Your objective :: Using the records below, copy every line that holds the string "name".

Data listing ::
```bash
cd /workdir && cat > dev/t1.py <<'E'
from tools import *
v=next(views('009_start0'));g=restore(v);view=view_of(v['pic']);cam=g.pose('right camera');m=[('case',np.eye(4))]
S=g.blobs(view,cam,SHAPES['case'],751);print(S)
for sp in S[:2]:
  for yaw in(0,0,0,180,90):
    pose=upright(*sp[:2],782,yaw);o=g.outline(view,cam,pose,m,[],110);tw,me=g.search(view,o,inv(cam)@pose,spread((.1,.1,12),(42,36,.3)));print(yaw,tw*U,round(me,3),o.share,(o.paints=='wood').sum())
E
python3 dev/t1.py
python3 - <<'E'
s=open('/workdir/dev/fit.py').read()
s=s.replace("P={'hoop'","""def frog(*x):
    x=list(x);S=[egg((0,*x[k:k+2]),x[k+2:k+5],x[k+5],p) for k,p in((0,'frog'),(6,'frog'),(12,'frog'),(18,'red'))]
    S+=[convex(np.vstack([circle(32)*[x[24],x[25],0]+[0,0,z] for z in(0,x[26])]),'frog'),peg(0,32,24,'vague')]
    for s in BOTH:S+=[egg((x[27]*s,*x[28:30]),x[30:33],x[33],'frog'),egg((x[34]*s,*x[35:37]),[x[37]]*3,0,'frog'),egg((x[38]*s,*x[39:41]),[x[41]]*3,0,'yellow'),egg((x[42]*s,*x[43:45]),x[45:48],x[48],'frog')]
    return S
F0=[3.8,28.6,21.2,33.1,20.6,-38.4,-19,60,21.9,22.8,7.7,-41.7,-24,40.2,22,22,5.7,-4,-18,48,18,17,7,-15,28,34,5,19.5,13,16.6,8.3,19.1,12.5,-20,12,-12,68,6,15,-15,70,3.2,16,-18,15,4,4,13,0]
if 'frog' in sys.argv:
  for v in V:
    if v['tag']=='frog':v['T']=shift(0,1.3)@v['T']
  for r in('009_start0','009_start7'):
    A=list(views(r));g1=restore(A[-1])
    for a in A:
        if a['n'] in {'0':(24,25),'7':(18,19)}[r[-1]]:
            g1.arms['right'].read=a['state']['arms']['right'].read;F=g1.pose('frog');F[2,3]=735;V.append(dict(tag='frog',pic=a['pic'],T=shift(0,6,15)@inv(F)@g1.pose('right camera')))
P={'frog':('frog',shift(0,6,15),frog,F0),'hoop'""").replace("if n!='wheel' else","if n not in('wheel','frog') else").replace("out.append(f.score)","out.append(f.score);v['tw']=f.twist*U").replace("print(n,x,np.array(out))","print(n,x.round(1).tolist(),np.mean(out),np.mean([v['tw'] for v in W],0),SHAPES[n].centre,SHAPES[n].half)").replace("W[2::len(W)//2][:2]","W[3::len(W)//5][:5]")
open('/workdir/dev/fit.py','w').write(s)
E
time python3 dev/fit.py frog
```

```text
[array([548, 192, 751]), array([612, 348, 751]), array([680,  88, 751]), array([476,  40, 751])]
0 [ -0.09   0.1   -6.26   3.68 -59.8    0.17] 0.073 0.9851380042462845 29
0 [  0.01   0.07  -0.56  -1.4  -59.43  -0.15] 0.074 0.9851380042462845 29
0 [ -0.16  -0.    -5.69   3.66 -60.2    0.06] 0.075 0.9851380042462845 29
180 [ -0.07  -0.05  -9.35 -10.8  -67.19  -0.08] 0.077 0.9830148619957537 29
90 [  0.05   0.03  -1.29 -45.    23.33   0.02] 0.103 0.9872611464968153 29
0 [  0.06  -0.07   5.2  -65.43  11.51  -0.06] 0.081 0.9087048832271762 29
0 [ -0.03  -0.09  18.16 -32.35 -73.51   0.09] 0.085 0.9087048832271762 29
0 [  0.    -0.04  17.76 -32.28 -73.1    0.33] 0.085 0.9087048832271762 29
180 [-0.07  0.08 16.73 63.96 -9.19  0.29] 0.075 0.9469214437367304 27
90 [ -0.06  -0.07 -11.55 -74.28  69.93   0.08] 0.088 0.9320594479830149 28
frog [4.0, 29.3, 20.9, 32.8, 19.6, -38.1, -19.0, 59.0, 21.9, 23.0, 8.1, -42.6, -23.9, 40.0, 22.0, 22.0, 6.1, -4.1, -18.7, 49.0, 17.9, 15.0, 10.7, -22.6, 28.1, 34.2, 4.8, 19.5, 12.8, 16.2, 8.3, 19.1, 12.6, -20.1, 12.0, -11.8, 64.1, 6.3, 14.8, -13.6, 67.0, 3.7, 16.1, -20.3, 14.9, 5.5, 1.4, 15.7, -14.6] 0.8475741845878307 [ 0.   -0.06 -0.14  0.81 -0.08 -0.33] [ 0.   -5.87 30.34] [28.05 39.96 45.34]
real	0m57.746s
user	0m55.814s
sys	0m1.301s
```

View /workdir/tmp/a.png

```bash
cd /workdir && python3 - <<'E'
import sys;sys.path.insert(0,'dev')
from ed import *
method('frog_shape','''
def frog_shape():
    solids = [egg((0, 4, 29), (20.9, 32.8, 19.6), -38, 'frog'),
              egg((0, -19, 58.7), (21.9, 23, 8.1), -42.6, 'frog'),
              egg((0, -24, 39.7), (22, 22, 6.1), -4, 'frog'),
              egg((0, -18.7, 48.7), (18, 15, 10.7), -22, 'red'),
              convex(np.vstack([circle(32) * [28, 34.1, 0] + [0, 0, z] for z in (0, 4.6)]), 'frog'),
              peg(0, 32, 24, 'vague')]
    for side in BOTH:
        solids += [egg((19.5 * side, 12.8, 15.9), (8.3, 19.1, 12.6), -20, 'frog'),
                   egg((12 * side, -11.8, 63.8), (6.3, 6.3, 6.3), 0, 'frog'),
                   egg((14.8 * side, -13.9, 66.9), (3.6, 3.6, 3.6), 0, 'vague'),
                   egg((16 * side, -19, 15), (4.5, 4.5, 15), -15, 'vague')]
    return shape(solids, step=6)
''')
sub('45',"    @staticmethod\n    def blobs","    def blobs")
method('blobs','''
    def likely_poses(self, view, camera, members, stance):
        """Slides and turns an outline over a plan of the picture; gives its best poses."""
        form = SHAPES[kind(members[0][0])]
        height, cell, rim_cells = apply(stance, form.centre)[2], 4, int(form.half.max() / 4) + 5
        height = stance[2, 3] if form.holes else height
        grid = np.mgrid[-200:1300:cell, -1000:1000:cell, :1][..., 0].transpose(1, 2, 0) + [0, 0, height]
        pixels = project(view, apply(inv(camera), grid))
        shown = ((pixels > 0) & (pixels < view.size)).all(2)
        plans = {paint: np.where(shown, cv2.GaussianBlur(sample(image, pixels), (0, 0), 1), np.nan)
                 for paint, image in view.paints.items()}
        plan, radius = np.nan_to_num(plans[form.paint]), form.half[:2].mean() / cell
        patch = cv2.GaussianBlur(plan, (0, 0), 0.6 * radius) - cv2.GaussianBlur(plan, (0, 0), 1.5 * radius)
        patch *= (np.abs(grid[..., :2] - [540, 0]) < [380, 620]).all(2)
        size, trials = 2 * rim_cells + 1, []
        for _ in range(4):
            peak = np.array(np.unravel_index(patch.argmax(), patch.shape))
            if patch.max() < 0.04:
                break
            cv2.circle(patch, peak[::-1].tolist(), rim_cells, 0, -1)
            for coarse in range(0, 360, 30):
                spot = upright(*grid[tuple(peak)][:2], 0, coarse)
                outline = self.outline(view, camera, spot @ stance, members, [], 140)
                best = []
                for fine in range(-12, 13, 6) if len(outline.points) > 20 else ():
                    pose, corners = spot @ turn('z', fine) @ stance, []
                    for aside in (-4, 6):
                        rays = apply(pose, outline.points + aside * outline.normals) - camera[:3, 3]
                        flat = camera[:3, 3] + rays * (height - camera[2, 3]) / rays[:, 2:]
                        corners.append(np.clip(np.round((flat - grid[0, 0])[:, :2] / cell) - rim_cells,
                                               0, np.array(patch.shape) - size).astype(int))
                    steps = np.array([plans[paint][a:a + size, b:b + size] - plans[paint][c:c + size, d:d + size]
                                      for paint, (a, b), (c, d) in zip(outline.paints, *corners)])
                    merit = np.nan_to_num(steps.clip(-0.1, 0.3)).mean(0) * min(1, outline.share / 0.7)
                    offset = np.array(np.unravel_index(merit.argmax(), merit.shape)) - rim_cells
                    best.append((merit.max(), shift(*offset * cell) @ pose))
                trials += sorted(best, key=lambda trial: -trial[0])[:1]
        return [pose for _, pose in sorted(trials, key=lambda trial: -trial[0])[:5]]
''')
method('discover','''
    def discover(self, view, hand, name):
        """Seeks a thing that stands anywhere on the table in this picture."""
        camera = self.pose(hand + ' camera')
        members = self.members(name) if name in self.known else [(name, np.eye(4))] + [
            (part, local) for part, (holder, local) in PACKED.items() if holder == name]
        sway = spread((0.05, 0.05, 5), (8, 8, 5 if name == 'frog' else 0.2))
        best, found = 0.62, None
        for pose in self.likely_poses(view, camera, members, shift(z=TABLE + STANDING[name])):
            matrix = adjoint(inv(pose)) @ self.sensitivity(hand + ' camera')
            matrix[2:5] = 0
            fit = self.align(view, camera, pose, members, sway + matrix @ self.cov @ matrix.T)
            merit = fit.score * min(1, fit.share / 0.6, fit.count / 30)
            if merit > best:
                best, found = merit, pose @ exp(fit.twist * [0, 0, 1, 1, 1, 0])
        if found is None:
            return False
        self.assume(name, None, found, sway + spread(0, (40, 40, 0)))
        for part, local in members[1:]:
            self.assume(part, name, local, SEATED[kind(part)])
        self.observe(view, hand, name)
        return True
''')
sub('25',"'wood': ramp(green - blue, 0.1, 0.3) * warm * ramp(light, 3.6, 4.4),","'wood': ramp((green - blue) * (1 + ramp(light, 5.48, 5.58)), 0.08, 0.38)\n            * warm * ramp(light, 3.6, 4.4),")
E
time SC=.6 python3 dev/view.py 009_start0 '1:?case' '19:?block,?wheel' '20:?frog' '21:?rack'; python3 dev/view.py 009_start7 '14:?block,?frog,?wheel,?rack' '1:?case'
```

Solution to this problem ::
    def discover(self, view, hand, name):
        members = self.members(name) if name in self.known else [(name, np.eye(4))] + [
            (part, local) for part, (holder, local) in PACKED.items() if holder == name]
        sway = spread((0.05, 0.05, 5), (8, 8, 5 if name == 'frog' else 0.2))
        for pose in self.likely_poses(view, camera, members, shift(z=TABLE + STANDING[name])):
        self.assume(name, None, found, sway + spread(0, (40, 40, 0)))
            self.assume(part, name, local, SEATED[kind(part)])
        self.observe(view, hand, name)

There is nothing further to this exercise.